Les Nations unies n’ont pas trouvé des preuves de génocide en Ukraine. Pourquoi le scandale a-t-il éclaté ?

Politique
22 mars 2023, 08:49

À l’occasion de l’anniversaire du bombardement du théâtre d’art dramatique de Marioupol, la Commission d’enquête internationale indépendante sur les violations commises en Ukraine (le nom officiel de l’agence – Ndlr) a publié un rapport contenant des preuves vérifiées de crimes de guerre russes. Ce rapport décrit les résultats du travail de la Commission depuis sa création en mars 2022.

Les enquêtes ont été menées au cours de 10 visites en Ukraine, dans 56 villes et localités. La Commission s’est aussi rendue en Estonie et en Géorgie, où les enquêteurs se sont entretenus avec des victimes de guerre ukrainiennes. Au total, 610 entretiens avec 595 personnes (348 femmes et 247 hommes) ont été menés en tête-à-tête et à distance pour établir le rapport. La Commission a également examiné des lieux de destruction dans les territoires libérés, des tombes, des lieux de détention et de torture, ainsi que des débris d’armes.

Dans le document, les experts analysent et confirment de nombreux crimes russes – du franchissement illégal de la frontière par l’armée au bombardement d’installations énergétiques, en passant par la torture de civils dans les territoires occupés et la déportation d’enfants.

Le rapport confirme également que les preuves recueillies indiquent de nombreuses violations du droit international et des droits de l’Homme, et que les attaques contre l’infrastructure énergétique de l’Ukraine et le recours à la torture sont assimilés à des crimes contre l’humanité. Le document qualifie les attaques contre les civils comme des crimes de guerre.

Dans le même temps, la commission rapporte que, puisqu’elle n’y a pas eu accès à Mariupol, il n’existe a pas de raisons suffisantes pour conclure que le bombardement et le siège de la ville constituent un crime contre l’humanité. Plus de 30 personnes qui se trouvaient à Marioupol pendant le siège et les bombardements russes ont été interrogées pour le rapport. Ces gens ont décrit les explosions au cours de cette période comme « constantes » et « sans fin ».

Le rapport fait également référence à « un petit nombre de violations commises par les forces armées ukrainiennes, y compris des attaques aveugles présumées et deux incidents assimilables à des crimes de guerre ».

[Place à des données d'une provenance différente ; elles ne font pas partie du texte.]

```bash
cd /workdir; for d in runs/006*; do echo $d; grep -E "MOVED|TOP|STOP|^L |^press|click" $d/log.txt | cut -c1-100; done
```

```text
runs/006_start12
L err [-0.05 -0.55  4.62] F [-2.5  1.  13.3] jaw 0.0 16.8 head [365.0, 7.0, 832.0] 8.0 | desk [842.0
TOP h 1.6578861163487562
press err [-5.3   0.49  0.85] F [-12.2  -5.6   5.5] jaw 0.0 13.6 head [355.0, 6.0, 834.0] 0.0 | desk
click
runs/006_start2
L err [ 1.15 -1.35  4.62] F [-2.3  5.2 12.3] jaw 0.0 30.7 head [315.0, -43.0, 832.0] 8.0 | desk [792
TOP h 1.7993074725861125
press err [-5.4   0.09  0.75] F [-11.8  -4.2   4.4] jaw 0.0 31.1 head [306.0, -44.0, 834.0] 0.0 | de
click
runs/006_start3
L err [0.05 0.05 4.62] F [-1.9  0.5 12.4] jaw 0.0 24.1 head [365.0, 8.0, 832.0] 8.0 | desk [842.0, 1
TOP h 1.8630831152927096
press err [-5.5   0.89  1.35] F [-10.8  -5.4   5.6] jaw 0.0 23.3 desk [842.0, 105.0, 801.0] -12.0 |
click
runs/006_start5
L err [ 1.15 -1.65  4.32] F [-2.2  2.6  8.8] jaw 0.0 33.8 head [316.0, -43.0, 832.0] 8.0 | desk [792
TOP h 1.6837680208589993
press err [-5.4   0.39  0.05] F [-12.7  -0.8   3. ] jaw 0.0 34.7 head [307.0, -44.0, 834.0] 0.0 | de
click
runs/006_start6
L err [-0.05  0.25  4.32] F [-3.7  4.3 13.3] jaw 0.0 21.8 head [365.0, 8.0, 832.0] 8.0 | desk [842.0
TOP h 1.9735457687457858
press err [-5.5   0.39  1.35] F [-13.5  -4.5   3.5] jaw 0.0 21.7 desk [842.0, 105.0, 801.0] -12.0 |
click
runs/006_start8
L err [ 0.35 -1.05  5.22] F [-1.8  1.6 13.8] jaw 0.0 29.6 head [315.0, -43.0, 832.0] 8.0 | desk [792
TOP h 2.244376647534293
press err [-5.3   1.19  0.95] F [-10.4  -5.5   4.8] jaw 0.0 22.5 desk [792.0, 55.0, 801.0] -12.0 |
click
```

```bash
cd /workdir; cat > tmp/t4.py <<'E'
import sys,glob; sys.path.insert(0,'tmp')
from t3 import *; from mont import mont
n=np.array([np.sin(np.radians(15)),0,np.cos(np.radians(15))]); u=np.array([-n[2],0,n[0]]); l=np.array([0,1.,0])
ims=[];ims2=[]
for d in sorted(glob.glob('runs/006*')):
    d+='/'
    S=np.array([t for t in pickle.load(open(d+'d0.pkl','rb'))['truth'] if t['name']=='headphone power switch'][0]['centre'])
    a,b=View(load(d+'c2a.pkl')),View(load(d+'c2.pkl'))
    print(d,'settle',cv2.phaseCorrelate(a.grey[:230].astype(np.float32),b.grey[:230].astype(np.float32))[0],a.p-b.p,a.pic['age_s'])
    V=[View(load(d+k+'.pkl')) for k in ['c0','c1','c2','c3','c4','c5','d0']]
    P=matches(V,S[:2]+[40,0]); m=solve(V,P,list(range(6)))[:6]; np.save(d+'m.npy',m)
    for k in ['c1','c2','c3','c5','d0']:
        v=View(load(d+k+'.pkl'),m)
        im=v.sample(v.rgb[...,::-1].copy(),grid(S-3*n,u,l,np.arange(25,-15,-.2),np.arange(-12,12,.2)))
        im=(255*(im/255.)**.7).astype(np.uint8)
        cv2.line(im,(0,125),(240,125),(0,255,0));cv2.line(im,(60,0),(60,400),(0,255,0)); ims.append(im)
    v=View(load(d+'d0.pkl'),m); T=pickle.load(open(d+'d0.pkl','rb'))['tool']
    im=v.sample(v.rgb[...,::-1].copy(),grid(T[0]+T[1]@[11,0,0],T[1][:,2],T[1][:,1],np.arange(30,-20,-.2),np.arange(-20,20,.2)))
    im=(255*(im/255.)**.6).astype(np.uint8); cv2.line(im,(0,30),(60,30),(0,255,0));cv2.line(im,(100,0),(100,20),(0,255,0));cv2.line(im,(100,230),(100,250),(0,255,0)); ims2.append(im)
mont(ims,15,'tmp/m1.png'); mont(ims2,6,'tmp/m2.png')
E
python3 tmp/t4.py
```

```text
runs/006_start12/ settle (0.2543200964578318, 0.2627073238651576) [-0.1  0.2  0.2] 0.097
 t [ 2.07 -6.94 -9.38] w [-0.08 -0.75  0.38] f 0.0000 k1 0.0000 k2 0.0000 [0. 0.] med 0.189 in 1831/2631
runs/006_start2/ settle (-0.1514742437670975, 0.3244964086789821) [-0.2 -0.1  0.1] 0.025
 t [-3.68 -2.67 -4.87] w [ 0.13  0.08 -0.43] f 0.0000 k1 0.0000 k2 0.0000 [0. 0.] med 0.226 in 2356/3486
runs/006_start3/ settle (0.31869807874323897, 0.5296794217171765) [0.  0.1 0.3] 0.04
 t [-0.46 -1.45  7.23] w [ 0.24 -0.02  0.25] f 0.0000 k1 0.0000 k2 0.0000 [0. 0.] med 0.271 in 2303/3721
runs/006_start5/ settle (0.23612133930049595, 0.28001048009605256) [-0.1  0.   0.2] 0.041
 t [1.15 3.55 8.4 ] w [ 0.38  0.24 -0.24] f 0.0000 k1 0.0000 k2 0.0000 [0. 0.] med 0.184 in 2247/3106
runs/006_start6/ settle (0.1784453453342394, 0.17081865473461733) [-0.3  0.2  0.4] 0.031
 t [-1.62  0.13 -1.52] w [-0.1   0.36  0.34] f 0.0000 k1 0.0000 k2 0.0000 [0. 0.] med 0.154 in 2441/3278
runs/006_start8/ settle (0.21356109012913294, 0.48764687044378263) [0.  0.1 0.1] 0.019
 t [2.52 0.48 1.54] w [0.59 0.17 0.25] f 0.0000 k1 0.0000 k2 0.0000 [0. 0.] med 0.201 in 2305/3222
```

« La Commission appelle à une approche globale du processus de responsabilisation, comprenant à la fois des poursuites pénales et le droit des victimes à la vérité, à la réparation et à la non-répétition », indique le rapport.

L’indignation de l’opinion publique ukrainienne face aux conclusions de la Commission a été déclenchée, en partie, par les propos de son président, Erik Möse. « Nous n’avons pas découvert qu’il y avait eu un génocide en Ukraine », a-t-il déclaré aux journalistes, ajoutant que l’équipe étudie les preuves et qu’il existe « certains aspects qui pourraient soulever des questions » sur un éventuel génocide.

Plusieurs experts et politiciens ont critiqué publiquement les conclusions du rapport qui « ignorent le génocide contre le peuple ukrainien ». Ainsi, un conseiller du bureau du président ukrainien, Mykhailo Podoliak, a déclaré sur la chaîne 24 que l’ONU, comme toutes les organisations internationales, est « saturée d’argent russe, d’influence russe et agit souvent comme des lobbyistes informels pour la Russie ».

Par contre, une partie des défenseurs des droits de l’homme soulignent que le rapport, malgré la déclaration du chef de la Commission, est un document précieux qui aidera à voter pour la création d’un tribunal international. La coordinatrice de « l‘Initiative des médias pour les droits de l’homme », Olga Rechetylova, écrit que la critique non constructive des conclusions de la Commission sert la propagande russe sur les réseaux sociaux qui cherche à vider le rapport de son sens.

Le Centre pour les communications stratégiques et la sécurité de l’information rapporte que les propagandistes russes manipulent le rapport de l’ONU et mettent en avant l’affirmation que « le génocide en Ukraine n’est pas confirmé ». Ses experts soulignent que le génocide est un type de crime distinct et que les auteurs du rapport n’ont pas cherché à prouver ou à réfuter le génocide du peuple ukrainien. Une distorsion du contenu du rapport pourrait nier tous les crimes des Russes prouvés dans le document, insistent des défenseurs de droit de l’Homme. Il convient également de noter que le membre de la Commission n’a pas nié le fait du génocide, mais a seulement noté qu’une enquête plus approfondie était nécessaire.